15 thoughts on “Feedback for Rebeca”

  1. Your essay was really interesting, I liked the beginning it hooked me and had me wondering. I liked the specific details you gave for example when you talked about your tutor, how your mom had a heavy accent, and how you were excited about school. I think it was really messed up for you to get discriminated against just because of your last name. I thought it was inspirational when your mom told you that your just gonna have to prove them wrong. Something to improve on is stretching out your sentences because they were too short.

  2. I enjoyed your essay, it included lots of details. This essay seem like something that followed you throughout your life and it may be stuck with you. I think you should reword a couple of words and you can also include how things are with your language too day. I think you can add semicolons in especially where your short sentences are because they can be extended.

  3. The essay was really good and interesting, Also was very interesting how this experience help you grow and I like it because I can relate to it as an immigrant. Also you should add more in your conclusion. I like the details that you put like how your mother used to pronounce the “r”

  4. I’ll first start off by saying that I love how you opened, the beginning of your essay was flawless, I like how you started us off with a definition and then a follow up question. I also admired how you talked about your life being revolves around Spanish and then you gave examples; this gave the reader a feel of how much things changed for you when you started school, I also liked your word choice, “utterly” let us as the reader know exactly how excited you were. I do wish you explained how you felt when you were put in the ESL class

  5. Your essay was very interesting, it caught my attention from the opening paragraph your opening was great. I like the way you explained the lesson that you learned. the essay was very detailed, I like how you explained how your mothers English was kind of rough and how she articulated words with a Spanish accent. One thing I disliked was how short the paragraphs were, you could have extended the paragraphs by expanding on ideas or by combining some of the sentences you had .

  6. I enjoyed how you discussed your obstacle, you made sure you put detail into it and you were descriptive. I felt like I was able to visualize it. You also did not have many grammar mistakes. However, a certain part where I felt like you could have added more details was when you discussed crossing the border. I felt you could have discussed what you do remember.

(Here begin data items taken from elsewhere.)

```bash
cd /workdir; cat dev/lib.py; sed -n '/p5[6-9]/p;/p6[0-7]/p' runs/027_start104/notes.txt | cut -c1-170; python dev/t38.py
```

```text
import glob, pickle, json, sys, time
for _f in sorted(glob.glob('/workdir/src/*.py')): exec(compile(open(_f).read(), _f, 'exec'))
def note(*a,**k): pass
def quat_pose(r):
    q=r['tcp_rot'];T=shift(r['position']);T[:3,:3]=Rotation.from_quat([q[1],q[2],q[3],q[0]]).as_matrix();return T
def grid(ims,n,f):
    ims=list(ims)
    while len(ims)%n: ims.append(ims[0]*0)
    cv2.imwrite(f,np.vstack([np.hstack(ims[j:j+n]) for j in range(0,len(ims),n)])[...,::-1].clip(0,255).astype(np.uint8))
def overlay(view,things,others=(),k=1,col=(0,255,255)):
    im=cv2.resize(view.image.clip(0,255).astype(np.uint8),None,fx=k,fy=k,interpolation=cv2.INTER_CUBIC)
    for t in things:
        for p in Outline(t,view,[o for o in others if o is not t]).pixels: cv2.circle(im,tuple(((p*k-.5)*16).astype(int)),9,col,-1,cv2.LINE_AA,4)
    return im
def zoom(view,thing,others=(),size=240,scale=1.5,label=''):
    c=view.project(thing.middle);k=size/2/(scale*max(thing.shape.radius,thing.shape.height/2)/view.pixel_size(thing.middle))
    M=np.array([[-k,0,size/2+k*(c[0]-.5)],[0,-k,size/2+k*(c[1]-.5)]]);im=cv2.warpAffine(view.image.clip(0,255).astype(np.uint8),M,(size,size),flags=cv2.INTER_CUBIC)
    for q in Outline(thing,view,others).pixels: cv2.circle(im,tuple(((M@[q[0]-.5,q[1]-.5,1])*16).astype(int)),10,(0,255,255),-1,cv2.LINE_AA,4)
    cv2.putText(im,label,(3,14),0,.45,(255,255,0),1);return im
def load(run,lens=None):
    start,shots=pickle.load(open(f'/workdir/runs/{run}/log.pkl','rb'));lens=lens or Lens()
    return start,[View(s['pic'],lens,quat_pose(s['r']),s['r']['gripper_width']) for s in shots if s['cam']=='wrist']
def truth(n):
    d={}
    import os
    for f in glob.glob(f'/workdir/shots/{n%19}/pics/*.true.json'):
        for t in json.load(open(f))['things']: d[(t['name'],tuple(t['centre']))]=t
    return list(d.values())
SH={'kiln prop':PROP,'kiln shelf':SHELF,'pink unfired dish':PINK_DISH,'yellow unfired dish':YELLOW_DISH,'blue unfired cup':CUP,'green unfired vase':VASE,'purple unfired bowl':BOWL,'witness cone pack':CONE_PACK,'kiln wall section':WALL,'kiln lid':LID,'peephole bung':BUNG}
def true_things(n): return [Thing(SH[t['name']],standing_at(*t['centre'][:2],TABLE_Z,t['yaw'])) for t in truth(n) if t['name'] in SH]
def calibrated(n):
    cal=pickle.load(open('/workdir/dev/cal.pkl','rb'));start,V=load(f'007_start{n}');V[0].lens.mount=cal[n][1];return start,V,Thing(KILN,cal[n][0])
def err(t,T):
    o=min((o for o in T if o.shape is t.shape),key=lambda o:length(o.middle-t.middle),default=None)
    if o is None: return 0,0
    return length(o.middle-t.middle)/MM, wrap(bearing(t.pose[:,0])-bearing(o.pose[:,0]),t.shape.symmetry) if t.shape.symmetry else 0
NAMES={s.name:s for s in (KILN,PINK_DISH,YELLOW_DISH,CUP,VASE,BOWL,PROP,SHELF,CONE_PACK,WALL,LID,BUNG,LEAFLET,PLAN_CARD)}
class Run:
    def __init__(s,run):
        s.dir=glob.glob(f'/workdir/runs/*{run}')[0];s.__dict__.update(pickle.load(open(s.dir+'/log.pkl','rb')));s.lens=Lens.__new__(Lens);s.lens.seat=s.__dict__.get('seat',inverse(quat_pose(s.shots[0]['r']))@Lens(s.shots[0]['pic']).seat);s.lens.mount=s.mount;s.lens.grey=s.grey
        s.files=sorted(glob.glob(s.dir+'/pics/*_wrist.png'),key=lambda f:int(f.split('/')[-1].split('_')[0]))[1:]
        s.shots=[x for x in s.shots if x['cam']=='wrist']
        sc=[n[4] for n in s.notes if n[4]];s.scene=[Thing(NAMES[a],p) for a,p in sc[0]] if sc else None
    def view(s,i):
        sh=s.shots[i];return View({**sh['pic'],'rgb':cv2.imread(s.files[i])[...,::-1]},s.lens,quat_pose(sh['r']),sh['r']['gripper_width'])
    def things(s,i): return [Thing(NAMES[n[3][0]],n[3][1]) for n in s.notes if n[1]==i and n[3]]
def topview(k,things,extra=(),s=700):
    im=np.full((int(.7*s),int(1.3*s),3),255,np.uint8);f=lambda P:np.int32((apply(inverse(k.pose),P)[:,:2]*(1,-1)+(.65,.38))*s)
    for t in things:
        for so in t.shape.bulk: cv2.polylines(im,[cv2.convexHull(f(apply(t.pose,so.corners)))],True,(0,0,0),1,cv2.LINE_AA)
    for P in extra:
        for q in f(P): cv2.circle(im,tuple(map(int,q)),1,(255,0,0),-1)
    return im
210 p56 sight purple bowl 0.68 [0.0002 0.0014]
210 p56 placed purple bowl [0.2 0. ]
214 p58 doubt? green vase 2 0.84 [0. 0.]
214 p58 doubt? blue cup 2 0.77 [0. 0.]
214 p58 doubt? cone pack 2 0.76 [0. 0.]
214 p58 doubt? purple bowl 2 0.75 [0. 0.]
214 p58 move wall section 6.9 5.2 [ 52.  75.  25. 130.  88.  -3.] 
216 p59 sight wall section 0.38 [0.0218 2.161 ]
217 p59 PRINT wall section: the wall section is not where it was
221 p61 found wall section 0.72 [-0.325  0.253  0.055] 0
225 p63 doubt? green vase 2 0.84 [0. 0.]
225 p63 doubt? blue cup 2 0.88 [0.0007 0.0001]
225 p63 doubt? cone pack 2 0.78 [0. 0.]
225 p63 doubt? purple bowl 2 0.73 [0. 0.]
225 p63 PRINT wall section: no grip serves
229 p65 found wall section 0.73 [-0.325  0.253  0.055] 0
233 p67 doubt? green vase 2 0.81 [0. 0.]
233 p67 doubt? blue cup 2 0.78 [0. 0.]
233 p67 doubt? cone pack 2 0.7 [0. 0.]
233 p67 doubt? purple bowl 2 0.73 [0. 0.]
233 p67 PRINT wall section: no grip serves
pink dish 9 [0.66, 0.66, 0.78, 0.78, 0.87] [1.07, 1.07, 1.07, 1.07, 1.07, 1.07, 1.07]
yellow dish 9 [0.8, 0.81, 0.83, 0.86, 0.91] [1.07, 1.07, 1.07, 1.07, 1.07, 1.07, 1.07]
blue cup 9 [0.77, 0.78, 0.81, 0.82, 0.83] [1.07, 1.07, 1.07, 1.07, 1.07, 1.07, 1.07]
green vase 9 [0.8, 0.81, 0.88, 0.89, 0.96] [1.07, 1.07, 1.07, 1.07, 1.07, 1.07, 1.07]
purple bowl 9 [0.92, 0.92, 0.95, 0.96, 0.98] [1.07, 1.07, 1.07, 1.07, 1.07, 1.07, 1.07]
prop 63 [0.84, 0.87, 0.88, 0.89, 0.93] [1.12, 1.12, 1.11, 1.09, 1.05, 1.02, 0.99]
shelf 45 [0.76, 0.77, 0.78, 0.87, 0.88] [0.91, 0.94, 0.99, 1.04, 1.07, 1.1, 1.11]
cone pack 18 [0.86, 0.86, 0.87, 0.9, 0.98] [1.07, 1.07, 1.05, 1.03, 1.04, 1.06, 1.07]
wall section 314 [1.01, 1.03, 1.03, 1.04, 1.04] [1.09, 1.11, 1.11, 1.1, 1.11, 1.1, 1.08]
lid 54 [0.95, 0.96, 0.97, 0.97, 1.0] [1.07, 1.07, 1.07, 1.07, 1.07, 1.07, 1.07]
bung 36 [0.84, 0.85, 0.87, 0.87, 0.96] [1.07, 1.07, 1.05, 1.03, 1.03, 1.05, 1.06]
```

  7. I enjoyed reading your experience with language with first coming to this country and your encounters with it. Along with that the first paragraph was written well which grabbed the readers attention wondering what was to come in the essay.

  8. Your essay is extremely captivating, it hooked me from the very start which made me enjoy reading it. I though you had a great amount of detail; specifically the pronunciation of the “r“. I didn’t spot any grammatical errors, however you can expand some more on the things you mentioned in your essay as a way to make your sentences a bit longer.

  9. I love how you described your experience with the English language. You gave so many details from your view and those around you. I love how you out so much attention to detail.

  10. Your essay was really interesting, I liked the beginning it hooked me and had me wondering. I liked the specific details you gave for example when you talked about your tutor, how your mom had a heavy accent, and how you were excited about school.  I didn’t spot any grammatical errors, however you can expand some more on the things you mentioned in your essay as a way to make your sentences a bit longer.

  11. I like how you started off your essay it really grabbed my attention I also like how you mentioned how much of an impact this experience had on your life you should mention what this experience shows about our society and the world we live in. you had a few grammatical errors that need to be fixed.

  12. I really enjoyed reading your essay and found it eye opening because it helped me see the difficulties immigrants had to face after going to a new environment. In addition, including the way your mom pronounces “r”‘s with an accent is a good detail because it showed a contrast between adjusting to coming to the Americas and her heritage back home.

  13. I really liked this essay because I was able to connect with it on a personal level. I have never noticed any discrimination against me in my time, however I know how it feels to be bullied for being someone who is considered abnormal in a certain school society.

  14. I really liked your first sentence it was really powerful, also I liked the part where your mom was talking with you. I want know more details about who the people that asked you a question and what kind of question they asked you. overall your essay was powerful, I enjoyed reading your essay.

  15. I really like your essay it was a good start. You just have to expand on one idea only! Add details about a specific experience you went through. Have multiple paragraphs instead on short paragraphs.